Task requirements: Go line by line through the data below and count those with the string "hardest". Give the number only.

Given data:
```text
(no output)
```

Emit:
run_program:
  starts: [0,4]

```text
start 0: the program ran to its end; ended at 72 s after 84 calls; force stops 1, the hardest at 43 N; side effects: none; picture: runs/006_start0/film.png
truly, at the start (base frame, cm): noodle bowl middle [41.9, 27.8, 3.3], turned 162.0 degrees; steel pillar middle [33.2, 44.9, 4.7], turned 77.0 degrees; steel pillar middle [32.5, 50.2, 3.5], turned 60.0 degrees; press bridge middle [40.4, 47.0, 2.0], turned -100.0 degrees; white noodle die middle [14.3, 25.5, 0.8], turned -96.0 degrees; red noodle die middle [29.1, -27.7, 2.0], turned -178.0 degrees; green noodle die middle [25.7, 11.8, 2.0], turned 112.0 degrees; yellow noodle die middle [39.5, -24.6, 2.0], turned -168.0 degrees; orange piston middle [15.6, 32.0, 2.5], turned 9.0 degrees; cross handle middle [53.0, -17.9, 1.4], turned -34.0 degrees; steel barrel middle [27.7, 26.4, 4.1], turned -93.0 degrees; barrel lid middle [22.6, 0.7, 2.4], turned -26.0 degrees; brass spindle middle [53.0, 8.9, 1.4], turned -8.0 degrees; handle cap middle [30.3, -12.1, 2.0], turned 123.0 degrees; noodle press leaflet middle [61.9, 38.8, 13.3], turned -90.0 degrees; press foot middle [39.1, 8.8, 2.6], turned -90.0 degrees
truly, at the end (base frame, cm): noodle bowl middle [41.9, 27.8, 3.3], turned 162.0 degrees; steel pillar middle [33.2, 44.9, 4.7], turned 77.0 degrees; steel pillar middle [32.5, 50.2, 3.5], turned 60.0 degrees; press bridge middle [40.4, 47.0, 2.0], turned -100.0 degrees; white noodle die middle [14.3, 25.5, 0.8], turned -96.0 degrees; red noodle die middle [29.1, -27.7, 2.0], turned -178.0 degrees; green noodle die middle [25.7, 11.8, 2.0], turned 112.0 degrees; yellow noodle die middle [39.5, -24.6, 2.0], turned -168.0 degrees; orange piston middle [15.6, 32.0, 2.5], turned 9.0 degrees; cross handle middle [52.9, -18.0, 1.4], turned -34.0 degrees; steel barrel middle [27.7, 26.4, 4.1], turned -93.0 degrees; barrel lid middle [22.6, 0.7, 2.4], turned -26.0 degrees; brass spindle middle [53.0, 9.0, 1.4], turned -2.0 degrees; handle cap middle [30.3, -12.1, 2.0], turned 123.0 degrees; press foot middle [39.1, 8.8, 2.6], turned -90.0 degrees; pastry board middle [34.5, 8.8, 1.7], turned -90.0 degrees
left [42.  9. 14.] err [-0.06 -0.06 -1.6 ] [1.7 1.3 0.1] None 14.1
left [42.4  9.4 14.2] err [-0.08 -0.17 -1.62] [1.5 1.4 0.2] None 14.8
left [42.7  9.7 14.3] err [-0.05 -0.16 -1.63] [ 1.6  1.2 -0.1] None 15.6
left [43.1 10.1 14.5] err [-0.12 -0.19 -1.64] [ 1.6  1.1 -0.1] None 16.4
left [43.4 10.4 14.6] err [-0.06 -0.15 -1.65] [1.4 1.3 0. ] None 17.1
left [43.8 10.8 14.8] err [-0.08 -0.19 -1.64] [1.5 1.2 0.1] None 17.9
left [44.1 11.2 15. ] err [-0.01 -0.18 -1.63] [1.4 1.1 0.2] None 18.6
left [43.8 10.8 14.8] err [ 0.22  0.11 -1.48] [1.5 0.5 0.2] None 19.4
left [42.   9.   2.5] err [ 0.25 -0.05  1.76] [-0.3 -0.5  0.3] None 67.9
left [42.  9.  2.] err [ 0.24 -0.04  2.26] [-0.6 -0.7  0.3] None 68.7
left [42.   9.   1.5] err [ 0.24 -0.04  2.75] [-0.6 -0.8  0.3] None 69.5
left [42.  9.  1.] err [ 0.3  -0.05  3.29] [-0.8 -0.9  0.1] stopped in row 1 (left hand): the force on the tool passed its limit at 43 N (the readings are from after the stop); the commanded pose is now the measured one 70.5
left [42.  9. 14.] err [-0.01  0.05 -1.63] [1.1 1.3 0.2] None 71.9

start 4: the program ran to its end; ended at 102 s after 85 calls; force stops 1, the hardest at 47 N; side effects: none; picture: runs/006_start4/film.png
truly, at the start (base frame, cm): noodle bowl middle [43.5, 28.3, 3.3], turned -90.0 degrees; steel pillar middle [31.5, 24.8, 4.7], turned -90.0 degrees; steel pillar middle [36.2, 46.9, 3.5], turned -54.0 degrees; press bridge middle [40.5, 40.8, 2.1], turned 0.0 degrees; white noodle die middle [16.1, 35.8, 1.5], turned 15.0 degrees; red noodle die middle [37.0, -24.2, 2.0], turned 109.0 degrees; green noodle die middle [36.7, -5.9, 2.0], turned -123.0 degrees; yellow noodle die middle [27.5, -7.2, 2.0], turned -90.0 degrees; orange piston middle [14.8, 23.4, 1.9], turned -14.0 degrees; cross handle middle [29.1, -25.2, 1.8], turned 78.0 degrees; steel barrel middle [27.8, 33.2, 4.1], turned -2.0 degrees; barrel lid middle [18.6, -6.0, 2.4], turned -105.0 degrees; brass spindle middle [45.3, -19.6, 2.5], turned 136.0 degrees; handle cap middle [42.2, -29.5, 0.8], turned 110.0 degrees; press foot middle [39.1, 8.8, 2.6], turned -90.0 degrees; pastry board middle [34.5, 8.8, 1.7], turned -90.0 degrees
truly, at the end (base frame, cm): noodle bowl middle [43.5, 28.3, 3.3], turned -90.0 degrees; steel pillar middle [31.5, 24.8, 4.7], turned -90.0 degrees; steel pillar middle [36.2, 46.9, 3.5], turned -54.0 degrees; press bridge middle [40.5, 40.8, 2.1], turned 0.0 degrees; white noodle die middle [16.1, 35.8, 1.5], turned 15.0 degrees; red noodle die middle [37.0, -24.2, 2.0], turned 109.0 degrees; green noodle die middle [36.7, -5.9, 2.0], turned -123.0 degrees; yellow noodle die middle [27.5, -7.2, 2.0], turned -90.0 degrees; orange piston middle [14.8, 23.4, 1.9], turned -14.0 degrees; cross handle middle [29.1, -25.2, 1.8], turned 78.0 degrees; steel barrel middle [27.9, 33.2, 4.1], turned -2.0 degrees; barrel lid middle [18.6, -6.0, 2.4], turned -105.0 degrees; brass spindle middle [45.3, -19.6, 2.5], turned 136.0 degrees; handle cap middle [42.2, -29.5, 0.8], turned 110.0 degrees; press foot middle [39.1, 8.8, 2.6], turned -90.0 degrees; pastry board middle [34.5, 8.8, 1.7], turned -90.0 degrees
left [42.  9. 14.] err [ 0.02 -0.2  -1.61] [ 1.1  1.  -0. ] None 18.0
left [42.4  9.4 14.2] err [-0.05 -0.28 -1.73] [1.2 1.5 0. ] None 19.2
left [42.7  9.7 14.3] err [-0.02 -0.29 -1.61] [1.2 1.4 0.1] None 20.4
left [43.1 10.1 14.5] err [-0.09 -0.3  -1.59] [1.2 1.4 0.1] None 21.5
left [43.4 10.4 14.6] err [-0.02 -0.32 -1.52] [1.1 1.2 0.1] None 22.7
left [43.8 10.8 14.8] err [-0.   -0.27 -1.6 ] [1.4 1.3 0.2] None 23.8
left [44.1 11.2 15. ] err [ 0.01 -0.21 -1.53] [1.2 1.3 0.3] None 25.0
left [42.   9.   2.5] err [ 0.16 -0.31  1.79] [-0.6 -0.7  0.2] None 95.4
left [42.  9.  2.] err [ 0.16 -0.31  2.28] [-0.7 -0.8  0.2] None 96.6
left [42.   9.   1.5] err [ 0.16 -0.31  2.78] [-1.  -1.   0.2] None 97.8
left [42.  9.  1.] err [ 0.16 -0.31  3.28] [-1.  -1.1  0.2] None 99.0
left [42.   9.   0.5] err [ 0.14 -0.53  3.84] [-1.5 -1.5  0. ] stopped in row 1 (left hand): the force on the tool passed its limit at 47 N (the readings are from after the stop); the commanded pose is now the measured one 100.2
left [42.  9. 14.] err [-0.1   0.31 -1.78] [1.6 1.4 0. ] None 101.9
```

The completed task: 2